3. Be honest about the current system. We need to stop looking for the solution within the current system and acknowledge that the system needs change. Call out what is not working.
4. Identify our own assumptions and blind spots. We need to take the act of anticipating the future to the next level by identifying the underlying assumptions that shape and inhibit our capacity to imagine the future.
5. Take responsibility. We need to take responsibility and act in bold and courageous ways before it’s too late. Just because the knowledge is uncomfortable or troublesome, doesn't mean you should dismiss it.
6. Stop playing the cognitive dissonance game.

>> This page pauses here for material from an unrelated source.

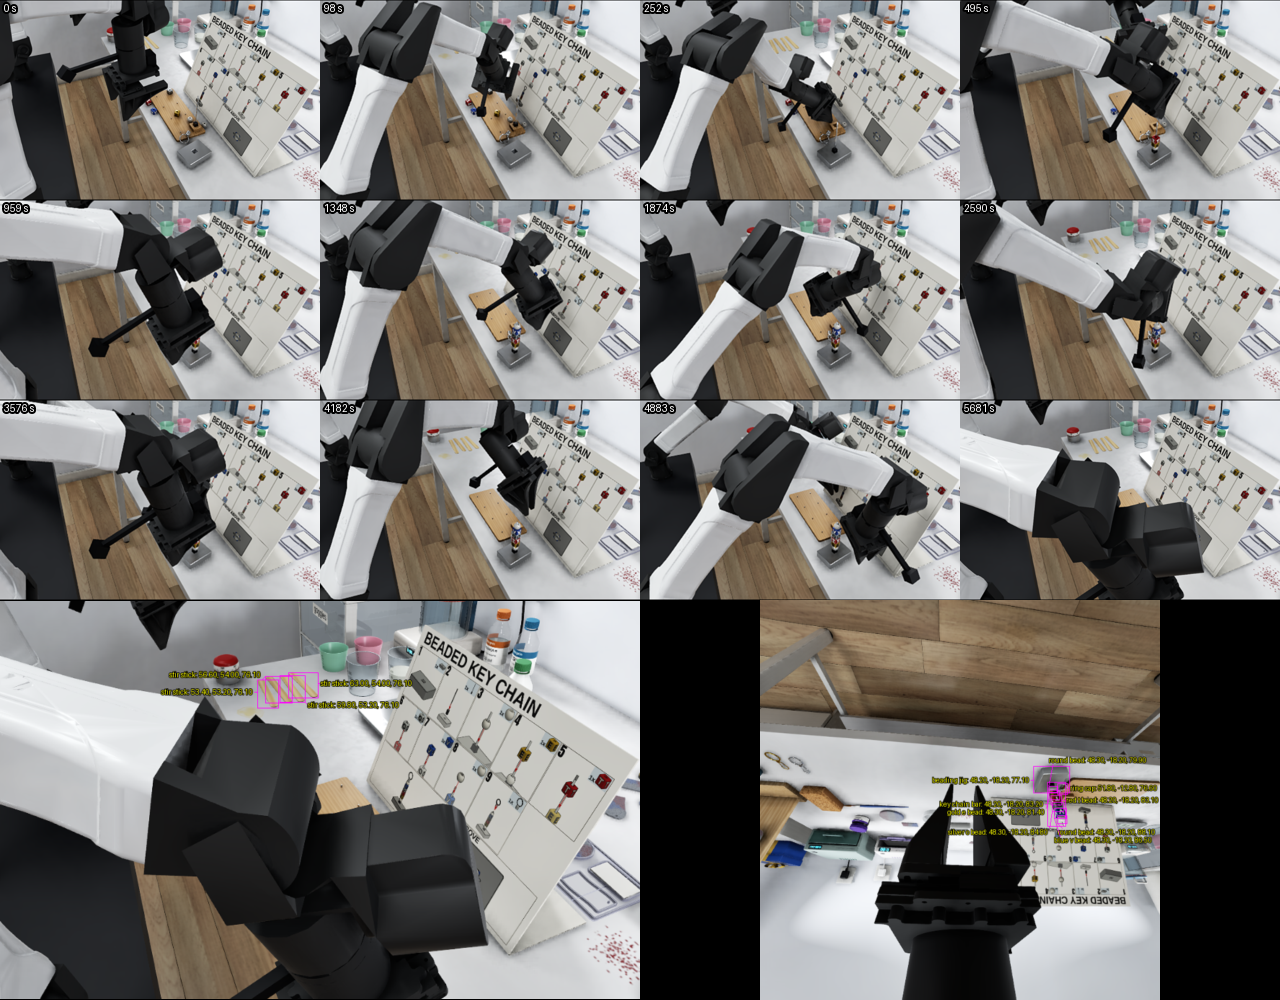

The game of cognitive dissonance must be reckoned with. When you see a process that is designed to reinforce comfortable outcomes, draw attention to the bias and ask for alternative ideas to be addressed.
Conclusion: Sitting in discomfort, dealing with troublesome knowledge
Our future is being stolen by the bounce back narrative. We should claim it back. We have a system where education, experience, and the capacity to think in innovative ways appear to have declining value. The space for new ideas, the airing alternative futures, is limited. Only those within the established ranks of power and privilege are given a platform to anticipate the future. We need to make and hold the space for alternative ways of thinking about the future.
We need a trans-disciplinary lens, not simply a narrow industrial viewpoint. We need humanistic insights that engage the intuitive (heart) and enteric (gut) brains to balance out the instrumental logic of scientific rationalism (the head brain). We need to recognise the value of sitting in discomfort and grappling with troublesome knowledge.